If this is still too much let me know and I'll try to
reproduce the error with simpler classes.  But here is
the code.

class Entity
{
        /// specify a trajectory strategy
        /// which is a shared pointer to a Trajectory
object specified below
        SetTrajectory(const TrajectoryPtr &T) {
trajectory = T; }
	/// delegates to the Trajectory strategy
	/// the updating the state
	virtual void UpdateState(double ellapsedTime=1)
	{
            t->UpdateState(state,ellapsedTime);
	}
private:
	EntityState state; ///< object to be modified
	TrajectoryPtr trajectory; /// this is a shared
pointer 
};

class Trajectory  /// interface that i want to inherit
in python
{	
public:
        /// note it takes the state as a reference
	virtual void UpdateState(EntityState& state, double
ellapsedTime) const  = 0;
};

I exposed the class using pyste and in python I'm
derived a class from it.

class HackedT(Trajectory):	
   def UpdateState(self, entitystate, ellapsedTime):
 	entitystate.position = gmtl.Point3d(-1,-1,-1)
 		

The problem is that when I do this in python:
target = Entity()
target.SetTrajectory(hackedT)
target.UpdateState()  # enventually calls the
HackedT's UpdateState, which modifies the state
print target.GetPosition()

I expect the result to be (-1,-1,-1) but instead its
coming out to be the original value (10,10,0).

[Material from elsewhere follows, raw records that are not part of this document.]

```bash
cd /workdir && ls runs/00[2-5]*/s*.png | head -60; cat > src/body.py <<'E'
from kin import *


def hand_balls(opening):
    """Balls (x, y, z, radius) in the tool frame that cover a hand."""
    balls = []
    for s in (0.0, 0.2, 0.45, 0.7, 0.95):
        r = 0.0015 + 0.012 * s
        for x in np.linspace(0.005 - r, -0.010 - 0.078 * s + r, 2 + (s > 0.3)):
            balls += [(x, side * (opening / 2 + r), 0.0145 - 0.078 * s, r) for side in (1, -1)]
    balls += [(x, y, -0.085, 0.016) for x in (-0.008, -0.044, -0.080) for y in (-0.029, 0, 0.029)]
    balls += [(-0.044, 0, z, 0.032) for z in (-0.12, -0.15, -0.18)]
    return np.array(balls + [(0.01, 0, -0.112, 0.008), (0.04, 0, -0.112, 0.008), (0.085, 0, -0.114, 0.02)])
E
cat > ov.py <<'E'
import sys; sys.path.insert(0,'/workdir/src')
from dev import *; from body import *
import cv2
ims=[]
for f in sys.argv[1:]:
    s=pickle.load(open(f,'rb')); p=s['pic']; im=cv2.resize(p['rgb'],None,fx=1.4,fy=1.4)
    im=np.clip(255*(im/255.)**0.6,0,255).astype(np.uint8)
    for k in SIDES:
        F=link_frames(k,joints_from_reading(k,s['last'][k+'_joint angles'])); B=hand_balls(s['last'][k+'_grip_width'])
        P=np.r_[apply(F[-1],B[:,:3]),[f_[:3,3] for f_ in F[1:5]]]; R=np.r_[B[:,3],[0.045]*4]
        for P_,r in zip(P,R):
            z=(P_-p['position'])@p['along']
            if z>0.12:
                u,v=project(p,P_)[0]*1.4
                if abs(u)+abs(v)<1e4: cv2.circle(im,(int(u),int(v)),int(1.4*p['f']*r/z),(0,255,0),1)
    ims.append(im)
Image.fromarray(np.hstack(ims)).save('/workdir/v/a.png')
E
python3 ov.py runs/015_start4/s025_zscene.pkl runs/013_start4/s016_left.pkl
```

However, if I use Trajectory objects created from C++
then the state is modified.

Also, if I call the function directly it modifies the
state.

s = EntityState() ## by default s.position = (0,0,0)
hackedT.UpdateState(s,1)
print s.position ## returns (-1,-1,-1)


Is this a bug in Boost Python or do I have to specify
some policy or something to make this work?  Let me
know if you need additional information.  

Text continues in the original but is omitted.